要知道,新婚那日之后,宁王是从来都不踏进嘉德郡主的房间的。也不知最近是魔怔了,还是被勾了魂,竟是日日夜夜都离不开嘉德郡主。
皇帝听信了皇后的谗言,将朝中的大臣大多撤换成了自己的心腹,又将赵瑀贬为晋王,发配到遥远的晋州去,永永远远都远离朝政。再也不能与宁王相争。
“那母妃呢?”
他说了许多,就是不曾提过贤贵妃。
“你该知道,母妃不是我的生母。这么多年,她在贵妃的位置上循规蹈矩,未被皇后寻出错处来。皇后只是把她打入了冷宫,不会为难她的。”他看我的眼睛里有星星,“你又给母妃送去了那么多金银珠宝,母妃的日子会好过很多的。”

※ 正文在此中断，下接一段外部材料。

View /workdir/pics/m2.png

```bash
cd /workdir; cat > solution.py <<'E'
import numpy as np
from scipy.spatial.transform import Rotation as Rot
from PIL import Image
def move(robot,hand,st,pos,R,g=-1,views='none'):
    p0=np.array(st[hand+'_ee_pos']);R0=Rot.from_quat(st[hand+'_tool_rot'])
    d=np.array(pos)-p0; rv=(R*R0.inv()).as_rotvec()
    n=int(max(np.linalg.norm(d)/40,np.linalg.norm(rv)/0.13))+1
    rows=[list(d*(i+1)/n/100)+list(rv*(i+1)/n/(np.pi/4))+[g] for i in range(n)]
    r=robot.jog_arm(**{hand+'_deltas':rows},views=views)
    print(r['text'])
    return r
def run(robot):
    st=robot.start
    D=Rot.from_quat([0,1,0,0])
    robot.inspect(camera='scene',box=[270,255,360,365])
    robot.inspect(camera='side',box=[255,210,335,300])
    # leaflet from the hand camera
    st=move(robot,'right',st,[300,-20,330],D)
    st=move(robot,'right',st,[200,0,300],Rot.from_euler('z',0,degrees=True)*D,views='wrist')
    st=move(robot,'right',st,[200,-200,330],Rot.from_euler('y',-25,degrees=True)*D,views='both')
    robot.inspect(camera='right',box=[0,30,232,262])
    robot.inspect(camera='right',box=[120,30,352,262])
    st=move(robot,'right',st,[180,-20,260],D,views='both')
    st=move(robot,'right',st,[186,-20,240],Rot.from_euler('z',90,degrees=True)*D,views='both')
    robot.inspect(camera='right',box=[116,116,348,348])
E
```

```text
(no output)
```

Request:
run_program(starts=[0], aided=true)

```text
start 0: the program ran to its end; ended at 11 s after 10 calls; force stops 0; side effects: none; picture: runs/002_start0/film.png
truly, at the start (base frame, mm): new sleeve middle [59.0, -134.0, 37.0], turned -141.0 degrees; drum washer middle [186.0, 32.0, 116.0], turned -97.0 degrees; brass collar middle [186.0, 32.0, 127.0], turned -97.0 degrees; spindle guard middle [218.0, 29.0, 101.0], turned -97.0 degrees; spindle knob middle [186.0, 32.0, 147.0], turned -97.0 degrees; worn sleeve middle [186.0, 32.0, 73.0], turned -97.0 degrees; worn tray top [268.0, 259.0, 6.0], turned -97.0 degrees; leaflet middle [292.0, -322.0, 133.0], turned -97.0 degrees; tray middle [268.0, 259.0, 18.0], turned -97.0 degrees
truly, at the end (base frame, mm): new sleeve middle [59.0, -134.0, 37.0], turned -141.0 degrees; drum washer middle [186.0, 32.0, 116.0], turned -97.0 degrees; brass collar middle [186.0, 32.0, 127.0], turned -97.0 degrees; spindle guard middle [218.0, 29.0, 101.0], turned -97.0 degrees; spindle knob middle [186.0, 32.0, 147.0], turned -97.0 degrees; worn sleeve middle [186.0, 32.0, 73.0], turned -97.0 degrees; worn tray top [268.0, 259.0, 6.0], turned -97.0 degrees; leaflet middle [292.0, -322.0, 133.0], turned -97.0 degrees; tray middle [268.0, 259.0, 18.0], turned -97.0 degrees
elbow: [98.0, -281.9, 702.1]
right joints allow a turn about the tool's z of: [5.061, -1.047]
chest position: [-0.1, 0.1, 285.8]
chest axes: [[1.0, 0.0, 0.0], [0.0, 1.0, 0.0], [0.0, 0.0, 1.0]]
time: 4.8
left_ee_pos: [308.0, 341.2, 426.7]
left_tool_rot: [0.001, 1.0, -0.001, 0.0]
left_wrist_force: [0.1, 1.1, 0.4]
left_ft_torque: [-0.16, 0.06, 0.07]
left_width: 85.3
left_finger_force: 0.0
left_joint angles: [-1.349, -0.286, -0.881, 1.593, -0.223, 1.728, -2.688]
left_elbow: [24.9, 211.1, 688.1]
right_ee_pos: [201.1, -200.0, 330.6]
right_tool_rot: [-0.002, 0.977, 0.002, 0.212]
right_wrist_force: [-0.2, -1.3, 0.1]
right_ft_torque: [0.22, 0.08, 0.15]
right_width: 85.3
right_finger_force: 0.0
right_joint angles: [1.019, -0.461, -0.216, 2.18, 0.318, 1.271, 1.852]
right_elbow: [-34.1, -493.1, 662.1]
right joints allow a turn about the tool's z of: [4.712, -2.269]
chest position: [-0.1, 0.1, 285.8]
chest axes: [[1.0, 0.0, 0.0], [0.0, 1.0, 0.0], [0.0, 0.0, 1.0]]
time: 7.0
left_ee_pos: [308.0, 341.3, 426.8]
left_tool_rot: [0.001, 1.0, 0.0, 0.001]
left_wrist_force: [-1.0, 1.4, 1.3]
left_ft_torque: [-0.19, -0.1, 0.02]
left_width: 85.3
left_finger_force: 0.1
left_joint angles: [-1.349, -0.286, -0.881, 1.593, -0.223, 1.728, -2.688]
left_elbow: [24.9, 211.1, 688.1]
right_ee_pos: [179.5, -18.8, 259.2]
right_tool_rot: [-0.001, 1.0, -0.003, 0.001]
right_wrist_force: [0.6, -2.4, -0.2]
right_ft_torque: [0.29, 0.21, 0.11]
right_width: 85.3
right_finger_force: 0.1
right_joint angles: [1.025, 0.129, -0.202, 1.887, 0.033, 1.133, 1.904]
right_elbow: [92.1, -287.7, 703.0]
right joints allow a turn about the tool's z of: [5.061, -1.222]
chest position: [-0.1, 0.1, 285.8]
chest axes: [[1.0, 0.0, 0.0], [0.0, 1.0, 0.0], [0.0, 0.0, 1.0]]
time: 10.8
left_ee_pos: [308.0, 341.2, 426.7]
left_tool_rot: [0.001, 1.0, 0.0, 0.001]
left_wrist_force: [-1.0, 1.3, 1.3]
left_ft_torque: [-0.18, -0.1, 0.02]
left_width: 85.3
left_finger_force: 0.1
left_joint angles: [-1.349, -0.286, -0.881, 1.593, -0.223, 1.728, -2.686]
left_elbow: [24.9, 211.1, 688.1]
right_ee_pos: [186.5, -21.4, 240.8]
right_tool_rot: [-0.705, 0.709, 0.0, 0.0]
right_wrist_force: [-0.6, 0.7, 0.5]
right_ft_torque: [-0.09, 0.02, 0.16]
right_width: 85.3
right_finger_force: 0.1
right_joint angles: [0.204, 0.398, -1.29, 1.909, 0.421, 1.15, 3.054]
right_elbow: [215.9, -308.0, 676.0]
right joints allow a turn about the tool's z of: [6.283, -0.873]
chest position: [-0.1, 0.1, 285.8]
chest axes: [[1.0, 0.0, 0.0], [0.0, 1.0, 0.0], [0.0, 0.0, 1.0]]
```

“你怎么知道?”他不是失势了吗?怎么宫里还有他的眼线?
他避开了我这个话题,“时候不早了,你身子不好,早些歇息。”
我扯住他的衣角,“你还回去吗?”
他思考良久,严肃道,“要回去。”
我甚少与他谈论朝政。或者说,我从来没有与他谈论过朝政上的事情。
见我出神,他缓了缓,“快睡吧。有什么话明日再说。”
我望着他远去的身影,犹豫良久,小声道,“你为什么要休了我?”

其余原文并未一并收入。